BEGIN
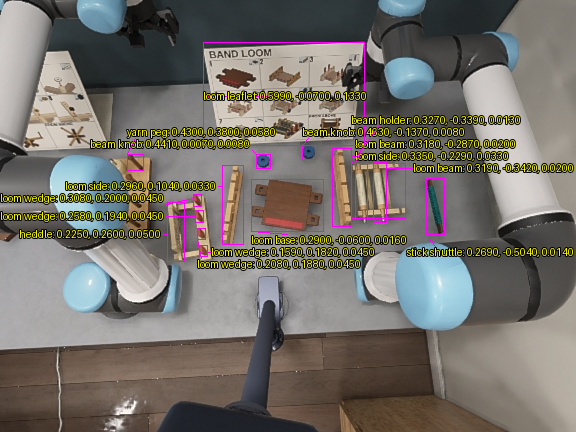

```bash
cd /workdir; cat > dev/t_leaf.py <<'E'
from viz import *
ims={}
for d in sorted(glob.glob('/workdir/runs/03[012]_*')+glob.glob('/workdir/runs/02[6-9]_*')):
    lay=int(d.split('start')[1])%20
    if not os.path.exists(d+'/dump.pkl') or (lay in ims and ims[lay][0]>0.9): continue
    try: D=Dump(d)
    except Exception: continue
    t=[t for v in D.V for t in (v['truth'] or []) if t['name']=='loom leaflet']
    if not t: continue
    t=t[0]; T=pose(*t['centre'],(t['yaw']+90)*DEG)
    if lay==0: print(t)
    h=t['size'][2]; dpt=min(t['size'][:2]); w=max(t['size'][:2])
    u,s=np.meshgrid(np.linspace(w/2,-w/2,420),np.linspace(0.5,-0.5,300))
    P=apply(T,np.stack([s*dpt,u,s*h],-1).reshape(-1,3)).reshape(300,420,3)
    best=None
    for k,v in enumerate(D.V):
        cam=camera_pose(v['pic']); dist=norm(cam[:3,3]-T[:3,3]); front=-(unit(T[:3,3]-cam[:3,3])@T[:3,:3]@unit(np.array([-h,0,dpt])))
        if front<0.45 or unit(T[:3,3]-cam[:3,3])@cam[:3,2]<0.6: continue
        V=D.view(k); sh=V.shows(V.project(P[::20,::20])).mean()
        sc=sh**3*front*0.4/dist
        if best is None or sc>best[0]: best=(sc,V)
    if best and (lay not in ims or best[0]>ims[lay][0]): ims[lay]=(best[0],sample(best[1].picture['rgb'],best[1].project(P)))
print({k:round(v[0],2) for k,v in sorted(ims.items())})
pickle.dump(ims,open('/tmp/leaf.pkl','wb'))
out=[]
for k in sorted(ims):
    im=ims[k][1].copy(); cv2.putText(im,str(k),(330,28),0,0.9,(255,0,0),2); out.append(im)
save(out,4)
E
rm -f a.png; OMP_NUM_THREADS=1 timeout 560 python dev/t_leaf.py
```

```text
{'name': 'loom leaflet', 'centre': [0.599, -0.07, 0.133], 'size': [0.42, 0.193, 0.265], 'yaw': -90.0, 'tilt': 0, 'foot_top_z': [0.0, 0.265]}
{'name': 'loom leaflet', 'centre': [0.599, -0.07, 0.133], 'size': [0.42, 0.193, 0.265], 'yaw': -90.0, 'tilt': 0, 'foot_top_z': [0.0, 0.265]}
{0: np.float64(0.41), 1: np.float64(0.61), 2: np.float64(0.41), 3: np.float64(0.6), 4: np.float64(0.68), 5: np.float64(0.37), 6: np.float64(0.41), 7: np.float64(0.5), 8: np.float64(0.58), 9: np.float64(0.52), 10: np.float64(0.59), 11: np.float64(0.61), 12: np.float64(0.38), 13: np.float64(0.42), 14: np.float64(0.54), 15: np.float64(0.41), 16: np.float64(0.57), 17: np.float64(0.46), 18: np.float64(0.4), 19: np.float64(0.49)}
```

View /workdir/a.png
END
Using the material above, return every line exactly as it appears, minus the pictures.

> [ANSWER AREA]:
```bash
cd /workdir; cat > dev/t_leaf.py <<'E'
from viz import *
ims={}
for d in sorted(glob.glob('/workdir/runs/03[012]_*')+glob.glob('/workdir/runs/02[6-9]_*')):
    lay=int(d.split('start')[1])%20
    if not os.path.exists(d+'/dump.pkl') or (lay in ims and ims[lay][0]>0.9): continue
    try: D=Dump(d)
    except Exception: continue
    t=[t for v in D.V for t in (v['truth'] or []) if t['name']=='loom leaflet']
    if not t: continue
    t=t[0]; T=pose(*t['centre'],(t['yaw']+90)*DEG)
    if lay==0: print(t)
    h=t['size'][2]; dpt=min(t['size'][:2]); w=max(t['size'][:2])
    u,s=np.meshgrid(np.linspace(w/2,-w/2,420),np.linspace(0.5,-0.5,300))
    P=apply(T,np.stack([s*dpt,u,s*h],-1).reshape(-1,3)).reshape(300,420,3)
    best=None
    for k,v in enumerate(D.V):
        cam=camera_pose(v['pic']); dist=norm(cam[:3,3]-T[:3,3]); front=-(unit(T[:3,3]-cam[:3,3])@T[:3,:3]@unit(np.array([-h,0,dpt])))
        if front<0.45 or unit(T[:3,3]-cam[:3,3])@cam[:3,2]<0.6: continue
        V=D.view(k); sh=V.shows(V.project(P[::20,::20])).mean()
        sc=sh**3*front*0.4/dist
        if best is None or sc>best[0]: best=(sc,V)
    if best and (lay not in ims or best[0]>ims[lay][0]): ims[lay]=(best[0],sample(best[1].picture['rgb'],best[1].project(P)))
print({k:round(v[0],2) for k,v in sorted(ims.items())})
pickle.dump(ims,open('/tmp/leaf.pkl','wb'))
out=[]
for k in sorted(ims):
    im=ims[k][1].copy(); cv2.putText(im,str(k),(330,28),0,0.9,(255,0,0),2); out.append(im)
save(out,4)
E
rm -f a.png; OMP_NUM_THREADS=1 timeout 560 python dev/t_leaf.py
```

```text
{'name': 'loom leaflet', 'centre': [0.599, -0.07, 0.133], 'size': [0.42, 0.193, 0.265], 'yaw': -90.0, 'tilt': 0, 'foot_top_z': [0.0, 0.265]}
{'name': 'loom leaflet', 'centre': [0.599, -0.07, 0.133], 'size': [0.42, 0.193, 0.265], 'yaw': -90.0, 'tilt': 0, 'foot_top_z': [0.0, 0.265]}
{0: np.float64(0.41), 1: np.float64(0.61), 2: np.float64(0.41), 3: np.float64(0.6), 4: np.float64(0.68), 5: np.float64(0.37), 6: np.float64(0.41), 7: np.float64(0.5), 8: np.float64(0.58), 9: np.float64(0.52), 10: np.float64(0.59), 11: np.float64(0.61), 12: np.float64(0.38), 13: np.float64(0.42), 14: np.float64(0.54), 15: np.float64(0.41), 16: np.float64(0.57), 17: np.float64(0.46), 18: np.float64(0.4), 19: np.float64(0.49)}
```

View /workdir/a.png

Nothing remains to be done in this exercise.